LSD (lysergic acid diethylamide) was initially synthetized by Albert Hofmann in 1938 to stimulate the respiratory and circulatory systems. Yet, it was 5 years later that he accidentally discovered the profound effects of LSD on perception and consciousness, which led to its extensive use as a research and therapeutic tool in psychiatry in the 1950s. Today, LSD and related psychedelics are considered by some to be ‘microscopes’ or ‘telescopes’ for the psyche, because they reveal more of the mind than is normally accessible.

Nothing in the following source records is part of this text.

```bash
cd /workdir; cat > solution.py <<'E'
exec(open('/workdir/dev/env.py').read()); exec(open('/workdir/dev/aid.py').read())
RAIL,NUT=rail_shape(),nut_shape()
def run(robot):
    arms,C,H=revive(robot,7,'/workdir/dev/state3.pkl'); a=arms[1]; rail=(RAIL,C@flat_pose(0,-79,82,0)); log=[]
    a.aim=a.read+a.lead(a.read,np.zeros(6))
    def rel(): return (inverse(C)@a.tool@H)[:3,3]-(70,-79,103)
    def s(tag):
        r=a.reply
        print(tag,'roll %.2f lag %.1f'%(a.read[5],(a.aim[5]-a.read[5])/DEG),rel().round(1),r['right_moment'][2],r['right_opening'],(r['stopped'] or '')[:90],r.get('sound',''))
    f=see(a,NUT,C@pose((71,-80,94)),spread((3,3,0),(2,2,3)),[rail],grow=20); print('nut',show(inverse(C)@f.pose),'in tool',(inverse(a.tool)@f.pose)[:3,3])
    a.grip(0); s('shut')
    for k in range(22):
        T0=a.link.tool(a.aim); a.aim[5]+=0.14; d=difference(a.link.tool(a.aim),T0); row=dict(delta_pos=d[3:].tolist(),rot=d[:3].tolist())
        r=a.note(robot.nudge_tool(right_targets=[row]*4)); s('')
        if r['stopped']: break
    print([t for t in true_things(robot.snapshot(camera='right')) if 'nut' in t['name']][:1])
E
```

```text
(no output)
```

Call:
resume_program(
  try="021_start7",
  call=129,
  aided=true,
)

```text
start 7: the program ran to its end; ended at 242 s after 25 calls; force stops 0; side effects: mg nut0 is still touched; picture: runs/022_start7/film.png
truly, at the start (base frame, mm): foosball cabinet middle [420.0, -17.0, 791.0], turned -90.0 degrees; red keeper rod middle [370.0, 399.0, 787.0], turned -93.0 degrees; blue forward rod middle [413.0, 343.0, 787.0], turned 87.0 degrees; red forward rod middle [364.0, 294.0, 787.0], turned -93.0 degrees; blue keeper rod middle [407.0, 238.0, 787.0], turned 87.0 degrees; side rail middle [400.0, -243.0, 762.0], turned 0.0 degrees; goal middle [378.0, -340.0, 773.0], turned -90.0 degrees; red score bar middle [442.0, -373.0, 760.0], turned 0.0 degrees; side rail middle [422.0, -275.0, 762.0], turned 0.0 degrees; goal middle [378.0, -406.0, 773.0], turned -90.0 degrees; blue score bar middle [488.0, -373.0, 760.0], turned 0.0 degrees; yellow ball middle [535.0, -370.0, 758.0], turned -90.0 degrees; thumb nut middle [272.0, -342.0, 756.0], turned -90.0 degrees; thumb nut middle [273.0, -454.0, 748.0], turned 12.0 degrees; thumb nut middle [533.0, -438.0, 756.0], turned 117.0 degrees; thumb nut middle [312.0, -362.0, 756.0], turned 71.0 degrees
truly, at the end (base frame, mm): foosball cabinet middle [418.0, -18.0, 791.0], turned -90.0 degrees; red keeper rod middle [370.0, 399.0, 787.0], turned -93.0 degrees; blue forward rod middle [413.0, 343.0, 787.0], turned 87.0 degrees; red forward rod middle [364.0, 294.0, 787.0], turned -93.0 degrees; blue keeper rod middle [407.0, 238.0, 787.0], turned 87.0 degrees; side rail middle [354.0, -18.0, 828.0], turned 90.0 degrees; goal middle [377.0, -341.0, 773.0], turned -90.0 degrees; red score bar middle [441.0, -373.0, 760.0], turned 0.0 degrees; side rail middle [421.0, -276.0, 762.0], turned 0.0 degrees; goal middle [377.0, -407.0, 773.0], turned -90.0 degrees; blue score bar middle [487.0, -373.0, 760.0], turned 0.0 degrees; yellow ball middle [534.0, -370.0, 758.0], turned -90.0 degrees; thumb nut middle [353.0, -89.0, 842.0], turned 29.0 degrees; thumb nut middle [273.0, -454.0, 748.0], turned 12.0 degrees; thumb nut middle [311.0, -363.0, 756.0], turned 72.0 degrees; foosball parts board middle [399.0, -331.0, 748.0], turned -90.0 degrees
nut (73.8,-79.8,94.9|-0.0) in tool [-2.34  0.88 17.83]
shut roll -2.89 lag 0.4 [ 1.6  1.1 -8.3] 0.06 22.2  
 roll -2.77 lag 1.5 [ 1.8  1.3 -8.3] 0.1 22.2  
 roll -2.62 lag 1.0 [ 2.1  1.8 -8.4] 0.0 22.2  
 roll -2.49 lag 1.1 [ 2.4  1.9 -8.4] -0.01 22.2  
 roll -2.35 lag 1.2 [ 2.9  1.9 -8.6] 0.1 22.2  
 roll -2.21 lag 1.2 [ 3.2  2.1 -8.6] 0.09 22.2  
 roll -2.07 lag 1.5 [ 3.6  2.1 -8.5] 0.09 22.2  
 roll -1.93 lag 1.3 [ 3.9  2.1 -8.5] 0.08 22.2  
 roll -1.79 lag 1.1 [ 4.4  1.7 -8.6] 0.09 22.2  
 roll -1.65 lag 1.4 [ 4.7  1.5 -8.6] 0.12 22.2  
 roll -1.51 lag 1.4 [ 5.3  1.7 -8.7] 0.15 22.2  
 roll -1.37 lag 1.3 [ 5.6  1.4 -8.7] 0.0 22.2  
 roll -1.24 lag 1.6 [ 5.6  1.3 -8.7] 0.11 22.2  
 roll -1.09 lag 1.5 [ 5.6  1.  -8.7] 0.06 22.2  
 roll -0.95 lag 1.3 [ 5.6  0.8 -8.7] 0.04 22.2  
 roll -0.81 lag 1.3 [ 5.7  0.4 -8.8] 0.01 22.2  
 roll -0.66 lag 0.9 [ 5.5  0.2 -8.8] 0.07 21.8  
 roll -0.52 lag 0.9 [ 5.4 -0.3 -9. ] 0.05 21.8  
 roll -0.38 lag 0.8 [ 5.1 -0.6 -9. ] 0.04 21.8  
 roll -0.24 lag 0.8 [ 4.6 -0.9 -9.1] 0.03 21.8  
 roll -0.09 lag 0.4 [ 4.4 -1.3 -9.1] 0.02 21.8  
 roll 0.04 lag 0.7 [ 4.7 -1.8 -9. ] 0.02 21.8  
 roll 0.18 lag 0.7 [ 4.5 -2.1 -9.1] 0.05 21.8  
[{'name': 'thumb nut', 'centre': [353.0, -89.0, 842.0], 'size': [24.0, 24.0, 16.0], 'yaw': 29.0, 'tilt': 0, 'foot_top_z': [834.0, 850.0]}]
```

However, the brain mechanisms underlying LSD’s profound effects have remained largely elusive.
According to a study published December 15, 2017 in the open-access journal Scientific Reports, led by Dr Selen Atasoy, Prof Morten Kringelbach, Prof Gustavo Deco and Dr Robin Carhart-Harris from the Universities of Pompeu Fabra (Spain), Oxford (UK), Aarhus (Denmark) and Imperial College London (UK), the effects of LSD on whole-brain dynamics can now be understood.
By revealing the characteristic differences between LSD and normal awake state, the applied harmonic wave decomposition opens-up the possibility of extracting the signatures of various mental states, including sleep, anesthesia, and disorders of consciousness as well as psychiatric and neurological disorders.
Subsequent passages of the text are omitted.